“It is no measure of health to be well-adjusted to a sick society.” ~ Jiddu Krishnamurti
Much has been said on the topic of America’s rise and its inevitable, although preventable, decline. But most of what has been said or written uses empirical evidence, specifically historical observations, of the rise and fall of empires, most notably the Roman Empire.
Here on TBP, the Washington Blog recently published a post, called All Empires Crash Soon After They Reach Their Peak. The post notes several common symptoms of empires on the verge of collapse:
The financialization of the economy, moving from manufacturing to speculation;
Very high levels of debt;
Extreme economic inequality;
And costly military overreaching.
These are interesting and important observations that can use a few more thoughts. For disclosure, I’m not a scientist, nor am I a historian or empiricist; I’m a philosopher. Therefore I don’t care to make prognostications based upon observations of history, where I am most likely to arrive at only correlations. I like to search for causation by non-scientific means. I’ve provided my own thoughts in The Decline of America Part I: What Consumes the Consumers?
Philosophy does not begin with Knowing (at least not from the Rationalist view, ala Plato, and most of Eastern Philosophy, such as Taoism and Buddhism); it begins with Being; before you discover, you must uncover. It is only then that you may recover. But much of Western Philosophy is obsessed with Knowing and thus Being is covered.
With regard to the decline of America, one can easily find correlations to past empires that rose and fell spectacularly. But what is the causation? To begin with Being, consider the meta-physics, not the physics:
Awareness/Attention: This is the center of an individual’s Being; it is consciousness; it is spirit; it is the mind; and if there is no mind, there is only brain. When the individuals of a society lose awareness, consciousness fades and thus the society fades. As America becomes more “civilized” technology creates an environment where consciousness is less necessary to function. Compounding the reduction of awareness is the loss of attention due to constant distraction. Technology makes things easier but it also reduces the need for individuals to think, to use their minds. Therefore more technology equals less mindfulness; the society has more discretionary time but this time is consumed in such a way that it consumes the individual. As Herbert Simon said, “… in an information-rich world, the wealth of information means a dearth of something else: a scarcity of whatever it is that information consumes. What information consumes is rather obvious: it consumes the attention of its recipients. Hence a wealth of information creates a poverty of attention…”
Illusion: In absence of awareness, illusion thrives; and when there are many who do not recognize illusion, there are many illusionists (i.e. politicians, media, extreme religion). For example, politicians are no longer philosopher-types like Ben Franklin, finance-types like Alexander Hamilton, or working class-types like Andrew Jackson; they are now marketers and public speakers; they are illusionists. As the appetite for illusion grows, the demand for illusionists grows. To get elected, politicians must have a great marketing campaign, which costs money, which is just another form of illusion. Andrew Jackson likely couldn’t get elected today. His appearance, demeanor and ideas would cast him as “fringe.”

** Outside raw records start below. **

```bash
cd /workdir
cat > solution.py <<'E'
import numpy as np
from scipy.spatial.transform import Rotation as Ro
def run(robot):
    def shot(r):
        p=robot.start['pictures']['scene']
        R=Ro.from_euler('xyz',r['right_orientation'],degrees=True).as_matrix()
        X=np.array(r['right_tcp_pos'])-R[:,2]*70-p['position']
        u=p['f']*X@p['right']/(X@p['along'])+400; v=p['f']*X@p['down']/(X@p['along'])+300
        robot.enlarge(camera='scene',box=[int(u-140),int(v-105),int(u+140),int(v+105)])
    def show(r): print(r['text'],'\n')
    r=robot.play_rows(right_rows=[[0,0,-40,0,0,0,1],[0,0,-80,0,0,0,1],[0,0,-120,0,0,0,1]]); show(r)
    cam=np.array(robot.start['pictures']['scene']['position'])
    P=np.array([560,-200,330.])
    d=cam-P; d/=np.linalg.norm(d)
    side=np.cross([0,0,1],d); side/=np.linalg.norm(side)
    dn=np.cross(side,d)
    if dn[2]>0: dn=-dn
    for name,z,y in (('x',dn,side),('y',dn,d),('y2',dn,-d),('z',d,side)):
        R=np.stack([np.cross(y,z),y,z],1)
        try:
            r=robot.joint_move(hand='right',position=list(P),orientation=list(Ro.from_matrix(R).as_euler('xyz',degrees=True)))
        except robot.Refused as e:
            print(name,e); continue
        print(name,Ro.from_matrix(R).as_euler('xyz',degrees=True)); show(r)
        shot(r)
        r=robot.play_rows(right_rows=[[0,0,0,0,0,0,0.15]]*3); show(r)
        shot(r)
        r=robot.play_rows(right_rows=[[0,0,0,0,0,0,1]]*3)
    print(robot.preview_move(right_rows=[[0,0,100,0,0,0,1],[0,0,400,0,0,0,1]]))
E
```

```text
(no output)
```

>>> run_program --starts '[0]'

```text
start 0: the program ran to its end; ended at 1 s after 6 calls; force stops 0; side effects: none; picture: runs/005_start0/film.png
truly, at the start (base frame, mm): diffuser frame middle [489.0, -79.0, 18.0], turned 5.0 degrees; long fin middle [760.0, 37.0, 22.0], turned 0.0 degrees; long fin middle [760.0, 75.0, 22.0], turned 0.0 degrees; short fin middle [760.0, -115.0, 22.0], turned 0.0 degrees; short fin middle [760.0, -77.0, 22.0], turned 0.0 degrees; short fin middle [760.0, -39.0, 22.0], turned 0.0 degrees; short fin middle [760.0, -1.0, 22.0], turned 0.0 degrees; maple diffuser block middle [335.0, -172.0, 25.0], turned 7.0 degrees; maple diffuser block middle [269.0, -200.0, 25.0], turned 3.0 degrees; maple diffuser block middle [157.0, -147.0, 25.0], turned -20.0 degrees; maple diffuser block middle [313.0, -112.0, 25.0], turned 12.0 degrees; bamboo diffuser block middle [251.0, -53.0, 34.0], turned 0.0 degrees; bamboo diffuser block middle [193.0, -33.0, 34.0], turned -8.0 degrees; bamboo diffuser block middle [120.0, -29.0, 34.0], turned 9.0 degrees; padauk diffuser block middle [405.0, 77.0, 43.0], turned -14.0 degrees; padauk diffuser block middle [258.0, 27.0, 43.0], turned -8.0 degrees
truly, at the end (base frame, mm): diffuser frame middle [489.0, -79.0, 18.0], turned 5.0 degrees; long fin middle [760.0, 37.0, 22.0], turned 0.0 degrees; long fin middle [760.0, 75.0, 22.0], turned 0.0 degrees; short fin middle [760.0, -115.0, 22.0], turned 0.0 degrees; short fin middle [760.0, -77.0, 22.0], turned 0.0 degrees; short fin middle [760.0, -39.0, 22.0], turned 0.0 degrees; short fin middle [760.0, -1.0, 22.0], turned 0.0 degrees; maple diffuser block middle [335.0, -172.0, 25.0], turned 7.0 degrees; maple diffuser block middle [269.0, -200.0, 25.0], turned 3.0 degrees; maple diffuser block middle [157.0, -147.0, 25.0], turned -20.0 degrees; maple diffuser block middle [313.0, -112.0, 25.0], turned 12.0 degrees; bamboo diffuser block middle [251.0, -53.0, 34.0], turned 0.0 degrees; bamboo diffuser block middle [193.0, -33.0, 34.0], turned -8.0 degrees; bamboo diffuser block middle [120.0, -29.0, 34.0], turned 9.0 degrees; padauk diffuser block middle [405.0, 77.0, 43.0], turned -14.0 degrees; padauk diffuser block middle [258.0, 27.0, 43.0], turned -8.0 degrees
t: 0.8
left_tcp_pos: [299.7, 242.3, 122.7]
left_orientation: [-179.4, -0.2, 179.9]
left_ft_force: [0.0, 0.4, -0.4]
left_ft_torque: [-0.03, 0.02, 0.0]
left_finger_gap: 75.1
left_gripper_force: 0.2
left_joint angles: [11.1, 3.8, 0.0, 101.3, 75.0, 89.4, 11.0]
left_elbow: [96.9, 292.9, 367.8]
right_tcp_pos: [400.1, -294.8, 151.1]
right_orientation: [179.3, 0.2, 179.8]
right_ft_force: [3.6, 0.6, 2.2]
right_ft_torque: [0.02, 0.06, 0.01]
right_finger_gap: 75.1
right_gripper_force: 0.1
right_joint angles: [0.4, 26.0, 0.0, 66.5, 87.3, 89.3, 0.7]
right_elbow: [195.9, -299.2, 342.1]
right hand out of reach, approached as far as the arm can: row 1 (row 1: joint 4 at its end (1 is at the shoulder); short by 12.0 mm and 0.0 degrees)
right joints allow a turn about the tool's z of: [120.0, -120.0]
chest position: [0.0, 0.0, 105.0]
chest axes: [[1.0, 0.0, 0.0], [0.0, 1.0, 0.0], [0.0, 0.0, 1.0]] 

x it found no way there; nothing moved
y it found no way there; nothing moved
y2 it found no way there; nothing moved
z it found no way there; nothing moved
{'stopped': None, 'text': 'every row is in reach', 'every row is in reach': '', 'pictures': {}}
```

Fragmentation: Even as the world becomes more “connected” with the Internet and social media, it becomes increasingly fragmented. There is no “oneness;” there is separation into categories. Each individual can create their own “reality” with personalized news sources, radio stations, television, and wardrobes. There is no “us” to speak of; there is only “me.”
Ego: Combining the previous three points, Ego thrives. People have nearly endless supply of information sources to confirm their biases and preconceived notions. I reiterate, this is creation of a reality, not the reality. Even the most popular gadgets are named in egocentric ways (e.g. iPhone, YouTube).
The primary theme here is not deterministic nor is it anti-American; we do have the capacity to save ourselves but we won’t. In the so-called free society, individuals have the ability to succeed wonderfully but there is also equal potential to fail miserably. At our fingertips we have the capacity to learn all the teachings of Socrates, Plato, Aristotle, Buddha, Nietzsche, Kierkegaard, Jung, Freud and Maslow. But there is no demand for depth; all is superficial; there is no Being; there is only Knowing. There is greater demand for escaping into the self-created reality with Facebook and the ironically named “reality television.”
“Order is not the order that is imposed by society, by a culture, by environment, by compulsion or obedience. Order is not a blueprint; it comes into being when you understand disorder, not only outside you but in yourself. Through the negation of disorder is order. Therefore we must look at the disorder of our life, the contradictions in ourselves, the opposing desires, saying one thing and doing, thinking another.” ~ Jiddu Krishnamurti
In philosophical terms, individualism consumes itself. The health of the social organism is a total measure of the lower parts of the organism, which will continue to erode as awareness and attention disappear. There is no incentive to change course. The means to escape is in high demand and thus the incentive create more means to escape persists. As Jiddu Krishnamurti taught, attention is everything. Without attention, we are not ourselves; it is where all of our energy comes from.
The Roman Empire did not decline this way. However, like all declines of nations, societies and civilizations, are preventable.